Presbyterians support black reparations, free education, income guarantees
LOUISVILLE, Kentucky (Christian Examiner) – The Presbyterian Church (USA), which has been hemorrhaging members since it began pressing for gay clergy and same-sex marriage almost a decade ago, is now aligning itself with a radical "social justice" group which demands the government pay reparations to all blacks in the form of free education and income.
On Oct. 19, the denomination's news service reported that the church's Israel/Palestine Mission Network (IPMN) endorsed the platform of the group calling itself the Movement for Black Lives (MBL).
IPMN itself is a social justice organization.

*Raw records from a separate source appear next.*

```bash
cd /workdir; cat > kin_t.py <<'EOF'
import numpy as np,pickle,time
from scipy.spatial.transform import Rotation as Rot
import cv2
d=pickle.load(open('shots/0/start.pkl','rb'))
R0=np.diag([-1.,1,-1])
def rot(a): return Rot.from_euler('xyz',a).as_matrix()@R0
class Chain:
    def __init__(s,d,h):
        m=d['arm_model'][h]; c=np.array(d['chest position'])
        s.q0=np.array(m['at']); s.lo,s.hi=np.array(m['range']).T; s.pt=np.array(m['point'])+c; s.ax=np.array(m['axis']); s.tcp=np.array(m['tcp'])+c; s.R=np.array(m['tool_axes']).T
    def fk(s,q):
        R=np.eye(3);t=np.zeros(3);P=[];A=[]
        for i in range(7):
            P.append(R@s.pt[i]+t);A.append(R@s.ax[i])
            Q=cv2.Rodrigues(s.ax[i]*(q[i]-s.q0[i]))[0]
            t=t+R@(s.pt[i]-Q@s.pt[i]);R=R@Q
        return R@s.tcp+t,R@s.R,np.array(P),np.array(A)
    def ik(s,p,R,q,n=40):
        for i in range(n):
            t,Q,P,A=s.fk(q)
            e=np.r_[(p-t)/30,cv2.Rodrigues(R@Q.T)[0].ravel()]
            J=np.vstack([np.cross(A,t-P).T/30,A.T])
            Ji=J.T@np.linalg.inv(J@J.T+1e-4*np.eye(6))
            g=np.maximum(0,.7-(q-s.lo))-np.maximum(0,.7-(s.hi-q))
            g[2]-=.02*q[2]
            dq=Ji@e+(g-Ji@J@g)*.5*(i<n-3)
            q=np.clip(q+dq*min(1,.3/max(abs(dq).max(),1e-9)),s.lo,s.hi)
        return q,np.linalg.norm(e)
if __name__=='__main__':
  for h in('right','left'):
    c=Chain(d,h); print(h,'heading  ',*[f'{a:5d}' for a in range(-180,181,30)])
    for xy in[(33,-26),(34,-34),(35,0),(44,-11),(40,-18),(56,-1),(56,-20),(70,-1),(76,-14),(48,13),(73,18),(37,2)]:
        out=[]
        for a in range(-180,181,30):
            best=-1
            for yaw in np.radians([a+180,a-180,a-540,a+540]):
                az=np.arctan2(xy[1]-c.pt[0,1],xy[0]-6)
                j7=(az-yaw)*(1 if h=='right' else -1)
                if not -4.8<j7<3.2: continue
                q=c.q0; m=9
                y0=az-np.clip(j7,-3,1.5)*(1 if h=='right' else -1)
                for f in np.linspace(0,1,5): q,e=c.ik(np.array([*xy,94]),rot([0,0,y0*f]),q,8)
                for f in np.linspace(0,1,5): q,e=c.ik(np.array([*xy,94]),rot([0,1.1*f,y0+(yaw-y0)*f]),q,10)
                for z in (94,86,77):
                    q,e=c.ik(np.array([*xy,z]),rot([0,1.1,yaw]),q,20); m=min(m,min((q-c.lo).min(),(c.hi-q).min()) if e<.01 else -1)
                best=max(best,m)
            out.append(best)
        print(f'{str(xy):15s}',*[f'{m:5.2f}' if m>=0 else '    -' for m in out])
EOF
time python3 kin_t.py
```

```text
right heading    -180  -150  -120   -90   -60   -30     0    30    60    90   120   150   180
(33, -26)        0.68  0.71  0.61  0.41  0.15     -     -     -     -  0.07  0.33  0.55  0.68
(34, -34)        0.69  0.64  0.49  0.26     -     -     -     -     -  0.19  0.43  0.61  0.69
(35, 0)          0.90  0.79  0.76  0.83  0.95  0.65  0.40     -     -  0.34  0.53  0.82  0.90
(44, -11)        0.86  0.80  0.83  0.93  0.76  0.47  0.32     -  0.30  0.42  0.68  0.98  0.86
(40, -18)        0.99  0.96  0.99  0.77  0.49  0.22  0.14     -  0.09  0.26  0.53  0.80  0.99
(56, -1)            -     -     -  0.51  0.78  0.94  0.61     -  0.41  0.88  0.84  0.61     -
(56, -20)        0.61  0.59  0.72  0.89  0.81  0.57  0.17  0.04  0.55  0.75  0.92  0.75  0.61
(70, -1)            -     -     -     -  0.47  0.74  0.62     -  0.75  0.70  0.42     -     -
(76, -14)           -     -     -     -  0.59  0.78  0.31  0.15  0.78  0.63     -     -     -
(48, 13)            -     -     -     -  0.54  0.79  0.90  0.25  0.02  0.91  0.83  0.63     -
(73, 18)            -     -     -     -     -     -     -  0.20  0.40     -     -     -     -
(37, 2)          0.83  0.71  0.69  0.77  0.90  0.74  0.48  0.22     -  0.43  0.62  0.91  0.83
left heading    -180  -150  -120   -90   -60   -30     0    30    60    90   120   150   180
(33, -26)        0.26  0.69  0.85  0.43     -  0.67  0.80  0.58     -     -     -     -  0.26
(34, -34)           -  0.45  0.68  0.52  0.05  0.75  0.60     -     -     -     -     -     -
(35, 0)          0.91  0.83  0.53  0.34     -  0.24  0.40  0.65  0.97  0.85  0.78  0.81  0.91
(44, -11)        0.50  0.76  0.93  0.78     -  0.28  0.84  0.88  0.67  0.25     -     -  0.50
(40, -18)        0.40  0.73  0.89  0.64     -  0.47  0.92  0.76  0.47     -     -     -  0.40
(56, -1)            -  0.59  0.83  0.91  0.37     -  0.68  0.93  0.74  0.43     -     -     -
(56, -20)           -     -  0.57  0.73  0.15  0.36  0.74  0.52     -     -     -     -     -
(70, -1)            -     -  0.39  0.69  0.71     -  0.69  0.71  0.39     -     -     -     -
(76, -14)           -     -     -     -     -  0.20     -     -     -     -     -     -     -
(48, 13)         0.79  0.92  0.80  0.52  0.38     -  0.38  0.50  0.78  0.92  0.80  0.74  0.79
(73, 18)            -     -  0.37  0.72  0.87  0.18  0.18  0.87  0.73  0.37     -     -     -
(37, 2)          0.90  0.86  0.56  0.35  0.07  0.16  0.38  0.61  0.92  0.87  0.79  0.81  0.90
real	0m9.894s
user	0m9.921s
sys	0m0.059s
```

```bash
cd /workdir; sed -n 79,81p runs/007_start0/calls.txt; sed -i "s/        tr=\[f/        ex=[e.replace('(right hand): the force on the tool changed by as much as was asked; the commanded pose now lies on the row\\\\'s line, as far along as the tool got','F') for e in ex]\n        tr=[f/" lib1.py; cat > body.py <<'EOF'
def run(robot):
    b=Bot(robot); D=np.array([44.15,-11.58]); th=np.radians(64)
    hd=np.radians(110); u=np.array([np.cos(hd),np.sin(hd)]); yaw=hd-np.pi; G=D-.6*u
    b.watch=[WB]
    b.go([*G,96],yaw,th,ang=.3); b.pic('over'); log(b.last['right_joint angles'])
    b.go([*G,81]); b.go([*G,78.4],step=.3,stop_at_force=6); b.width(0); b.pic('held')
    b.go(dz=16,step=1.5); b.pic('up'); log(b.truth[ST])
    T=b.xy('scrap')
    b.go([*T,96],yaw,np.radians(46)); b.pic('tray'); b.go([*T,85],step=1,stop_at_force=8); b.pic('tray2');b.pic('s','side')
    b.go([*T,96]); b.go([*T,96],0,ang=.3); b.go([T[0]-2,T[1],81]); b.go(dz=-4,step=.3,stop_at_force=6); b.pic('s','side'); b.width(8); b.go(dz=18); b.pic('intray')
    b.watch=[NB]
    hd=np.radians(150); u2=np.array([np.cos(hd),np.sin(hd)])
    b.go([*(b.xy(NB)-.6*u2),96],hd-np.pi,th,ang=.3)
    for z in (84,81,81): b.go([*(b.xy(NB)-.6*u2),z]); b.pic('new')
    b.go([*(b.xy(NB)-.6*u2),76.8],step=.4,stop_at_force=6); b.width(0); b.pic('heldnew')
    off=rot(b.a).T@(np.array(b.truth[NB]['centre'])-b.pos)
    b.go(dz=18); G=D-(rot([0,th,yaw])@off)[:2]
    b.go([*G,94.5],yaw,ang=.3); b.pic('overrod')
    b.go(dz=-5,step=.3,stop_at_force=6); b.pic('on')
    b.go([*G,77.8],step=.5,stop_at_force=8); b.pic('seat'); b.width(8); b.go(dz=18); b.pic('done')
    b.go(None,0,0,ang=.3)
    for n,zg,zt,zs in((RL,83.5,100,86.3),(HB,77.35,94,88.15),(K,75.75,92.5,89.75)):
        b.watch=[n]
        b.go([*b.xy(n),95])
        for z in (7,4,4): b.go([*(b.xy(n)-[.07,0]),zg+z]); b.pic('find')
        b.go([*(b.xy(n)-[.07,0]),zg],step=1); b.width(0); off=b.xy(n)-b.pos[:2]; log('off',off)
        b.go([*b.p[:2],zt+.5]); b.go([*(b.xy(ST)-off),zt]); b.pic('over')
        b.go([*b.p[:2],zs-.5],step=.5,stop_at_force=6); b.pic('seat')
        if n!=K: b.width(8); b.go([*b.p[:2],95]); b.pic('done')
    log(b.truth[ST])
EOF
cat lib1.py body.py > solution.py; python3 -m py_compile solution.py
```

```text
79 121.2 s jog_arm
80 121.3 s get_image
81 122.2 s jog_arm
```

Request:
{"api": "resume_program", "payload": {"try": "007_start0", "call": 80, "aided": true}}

Its chief spokesman, Bob Ross, associate professor of global cultural studies at Point Park University in Pittsburgh, Pennsylvania, has written on the growth of "U.S. Imperialism" in the wake of the Sept. 11, 2001, attacks on New York and Washington. He said IPMN endorsed MBL because the struggle blacks in America face is the same as the struggle the Palestinians face for liberation from Israel.
"These justice struggles are linked in that the people of Palestine are in solidarity with black people in America struggling for freedom, justice and equality," Ross said. "The black struggle and the Palestinian struggle for justice are not just parallels, but they're struggles where there is an exchange of ideas."
These justice struggles are linked in that the people of Palestine are in solidarity with black people in America struggling for freedom, justice and equality," Ross said. "The black struggle and the Palestinian struggle for justice are not just parallels, but they're struggles where there is an exchange of ideas.
IPMN is also the organization behind the the PCUSA's anti-Israel BDS (boycott, sanction and divest) movement. That movement wants to remove investments in companies that do business in and with Israel from the PCUSA's retirement funds. According to the denomination, the new endorsement expresses unity between the Palestinian and the social justice movement for blacks in America.
"We cannot, therefore, continue to call for a just peace in Israel/Palestine without also working in solidarity with black people in America toward justice and liberation," Ross said.
"For quite some time now we've felt as Christians, in general, but as Christians working for justice in particular, we can't limit ourselves to one place or one issue or one set of people. We need to keep our eyes and hearts open to other justice struggles around the world and here in the U.S."
The Movement for Black Lives is not "Black Lives Matter," but there is little distinguishing the two. Though it is more academic and refined in its packaging, its platform, in fact, was written with the assistance of more than 25 racial and social justice groups, including Black Lives Matter Network.
Its platform calls for an end to violence against blacks – though not for an end to black on black crime like the epidemic plaguing Chicago, Baltimore and Detroit – but an invest-divest strategy that punishes companies that won't align with the black social justice movement, black control of black communities and special political powers for blacks.
In its platform on ending violence against blacks, the MBL calls for an end to the prison system, the use of money for bail, the death penalty, the "mass surveillance of black communities," and for an end to "the war on black trans, queer and gender nonconforming people." The group also calls for the federalizing of all law enforcement and an end to private education.
One of the most controversial planks in the platform is that of reparations for "past and continuing harms." Those payments to blacks, according to the MBL, should include "full and free access for all black people (including undocumented and currently and formerly incarcerated people) to lifetime education." Costs for education, incurred through student loans, should be reimbursed to blacks, even retroactively, the group claims.
Blacks should also be provided with a "guaranteed minimum livable income," according to the MBL.
The endorsement and the "intersectionality" of the black and Palestinian social justice movements will be discussed at IPMN's annual meeting Oct. 27-29 at Pittsburgh Theological Seminary.
However, an alignment of the church with both the pro-Palestinian and violence-laden black "social justice" movement is likely to drive conservatives further away from the church. Many may have already left.
Since the PCUSA approved the ordination of openly-gay ministers in 2011, the denomination has fractured.
In 2005, the PCUSA reported its membership rolls at 2.3 million. That number dropped to 2.1 million by 2008 and 1.9 million by 2011 when the group began allowing the ordination of homosexuals. By 2014, the denomination had declined to 1.6 million.